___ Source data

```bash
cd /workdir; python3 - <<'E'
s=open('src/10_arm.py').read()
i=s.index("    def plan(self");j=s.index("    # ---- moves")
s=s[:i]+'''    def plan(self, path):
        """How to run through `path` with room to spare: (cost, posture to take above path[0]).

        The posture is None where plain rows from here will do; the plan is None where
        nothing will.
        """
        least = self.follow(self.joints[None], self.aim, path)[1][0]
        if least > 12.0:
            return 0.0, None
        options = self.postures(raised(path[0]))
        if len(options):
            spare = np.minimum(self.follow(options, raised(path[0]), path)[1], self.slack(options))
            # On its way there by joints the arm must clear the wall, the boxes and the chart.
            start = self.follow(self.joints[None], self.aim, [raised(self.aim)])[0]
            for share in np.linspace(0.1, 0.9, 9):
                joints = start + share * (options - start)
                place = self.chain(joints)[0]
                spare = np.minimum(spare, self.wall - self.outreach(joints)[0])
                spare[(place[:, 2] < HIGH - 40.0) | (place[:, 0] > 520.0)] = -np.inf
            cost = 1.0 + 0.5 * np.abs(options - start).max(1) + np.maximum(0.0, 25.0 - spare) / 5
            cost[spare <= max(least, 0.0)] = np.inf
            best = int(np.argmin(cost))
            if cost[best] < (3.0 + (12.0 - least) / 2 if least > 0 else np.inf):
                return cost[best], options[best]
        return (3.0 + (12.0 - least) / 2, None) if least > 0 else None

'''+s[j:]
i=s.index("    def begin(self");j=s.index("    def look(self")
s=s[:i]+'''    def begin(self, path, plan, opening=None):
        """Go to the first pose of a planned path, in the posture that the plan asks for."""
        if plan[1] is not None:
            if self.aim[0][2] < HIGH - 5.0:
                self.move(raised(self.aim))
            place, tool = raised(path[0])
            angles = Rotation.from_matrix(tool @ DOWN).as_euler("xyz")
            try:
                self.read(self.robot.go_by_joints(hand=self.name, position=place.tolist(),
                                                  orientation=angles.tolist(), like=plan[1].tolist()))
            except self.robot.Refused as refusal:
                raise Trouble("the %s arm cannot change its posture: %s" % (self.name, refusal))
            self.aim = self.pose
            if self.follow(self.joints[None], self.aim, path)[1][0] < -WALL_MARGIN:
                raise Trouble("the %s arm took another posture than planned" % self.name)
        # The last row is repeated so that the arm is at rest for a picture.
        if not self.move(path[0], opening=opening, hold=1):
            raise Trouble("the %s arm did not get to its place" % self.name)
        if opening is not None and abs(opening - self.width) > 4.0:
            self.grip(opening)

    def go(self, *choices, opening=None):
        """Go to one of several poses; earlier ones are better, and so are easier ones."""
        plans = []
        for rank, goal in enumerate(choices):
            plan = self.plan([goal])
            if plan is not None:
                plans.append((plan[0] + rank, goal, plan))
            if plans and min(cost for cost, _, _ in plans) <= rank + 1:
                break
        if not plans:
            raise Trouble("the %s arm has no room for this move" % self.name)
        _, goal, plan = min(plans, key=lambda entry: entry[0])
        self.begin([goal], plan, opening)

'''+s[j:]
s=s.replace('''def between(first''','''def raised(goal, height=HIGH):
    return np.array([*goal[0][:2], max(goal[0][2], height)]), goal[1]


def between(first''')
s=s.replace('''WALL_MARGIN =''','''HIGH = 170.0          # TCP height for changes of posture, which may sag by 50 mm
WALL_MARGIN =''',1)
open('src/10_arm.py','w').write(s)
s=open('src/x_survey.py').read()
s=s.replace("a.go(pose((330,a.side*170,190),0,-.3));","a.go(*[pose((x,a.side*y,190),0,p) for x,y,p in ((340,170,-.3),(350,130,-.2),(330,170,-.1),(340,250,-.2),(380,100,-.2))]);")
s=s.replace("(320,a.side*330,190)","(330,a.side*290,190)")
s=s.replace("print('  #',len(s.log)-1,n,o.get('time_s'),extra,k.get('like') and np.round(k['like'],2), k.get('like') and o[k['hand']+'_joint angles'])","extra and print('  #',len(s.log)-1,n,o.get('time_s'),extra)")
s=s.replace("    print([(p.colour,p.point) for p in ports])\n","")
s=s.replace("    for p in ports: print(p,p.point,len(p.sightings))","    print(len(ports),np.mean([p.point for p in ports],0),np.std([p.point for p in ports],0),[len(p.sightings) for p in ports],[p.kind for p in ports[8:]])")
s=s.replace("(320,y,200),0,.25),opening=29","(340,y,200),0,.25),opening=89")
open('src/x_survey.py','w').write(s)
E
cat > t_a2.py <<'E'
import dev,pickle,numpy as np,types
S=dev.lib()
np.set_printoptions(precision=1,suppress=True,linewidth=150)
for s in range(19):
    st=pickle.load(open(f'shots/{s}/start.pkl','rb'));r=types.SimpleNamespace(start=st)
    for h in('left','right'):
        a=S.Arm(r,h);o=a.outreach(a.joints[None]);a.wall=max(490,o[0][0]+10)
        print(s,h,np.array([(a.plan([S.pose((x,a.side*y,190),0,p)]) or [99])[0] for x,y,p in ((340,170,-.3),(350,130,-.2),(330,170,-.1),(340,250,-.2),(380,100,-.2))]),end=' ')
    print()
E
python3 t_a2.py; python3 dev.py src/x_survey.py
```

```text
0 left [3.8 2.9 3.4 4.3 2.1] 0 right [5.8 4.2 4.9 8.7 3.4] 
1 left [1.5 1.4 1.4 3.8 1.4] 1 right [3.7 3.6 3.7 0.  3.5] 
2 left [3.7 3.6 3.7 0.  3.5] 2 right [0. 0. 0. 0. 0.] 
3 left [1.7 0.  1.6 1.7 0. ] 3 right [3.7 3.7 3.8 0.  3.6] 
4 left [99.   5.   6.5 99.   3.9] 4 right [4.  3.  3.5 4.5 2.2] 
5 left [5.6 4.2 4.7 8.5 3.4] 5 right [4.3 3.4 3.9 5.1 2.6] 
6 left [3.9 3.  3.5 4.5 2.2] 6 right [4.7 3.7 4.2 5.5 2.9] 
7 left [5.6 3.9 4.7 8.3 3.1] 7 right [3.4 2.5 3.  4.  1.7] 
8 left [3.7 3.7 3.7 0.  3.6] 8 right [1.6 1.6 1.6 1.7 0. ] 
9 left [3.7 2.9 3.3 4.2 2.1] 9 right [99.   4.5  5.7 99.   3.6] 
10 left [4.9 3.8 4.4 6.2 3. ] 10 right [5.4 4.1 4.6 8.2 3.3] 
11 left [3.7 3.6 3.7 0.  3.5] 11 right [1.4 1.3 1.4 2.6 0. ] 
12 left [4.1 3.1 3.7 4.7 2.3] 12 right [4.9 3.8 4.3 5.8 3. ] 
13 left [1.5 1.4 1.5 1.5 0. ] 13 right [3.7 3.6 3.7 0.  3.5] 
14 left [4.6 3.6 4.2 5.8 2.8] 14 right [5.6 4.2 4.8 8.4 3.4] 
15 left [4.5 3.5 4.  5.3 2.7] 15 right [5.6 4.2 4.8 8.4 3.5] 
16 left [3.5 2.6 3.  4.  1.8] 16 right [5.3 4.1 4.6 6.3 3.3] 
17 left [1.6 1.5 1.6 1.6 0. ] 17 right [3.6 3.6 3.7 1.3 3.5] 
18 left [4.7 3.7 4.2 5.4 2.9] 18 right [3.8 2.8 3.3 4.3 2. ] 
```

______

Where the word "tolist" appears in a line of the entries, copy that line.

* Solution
                self.read(self.robot.go_by_joints(hand=self.name, position=place.tolist(),
                                                  orientation=angles.tolist(), like=plan[1].tolist()))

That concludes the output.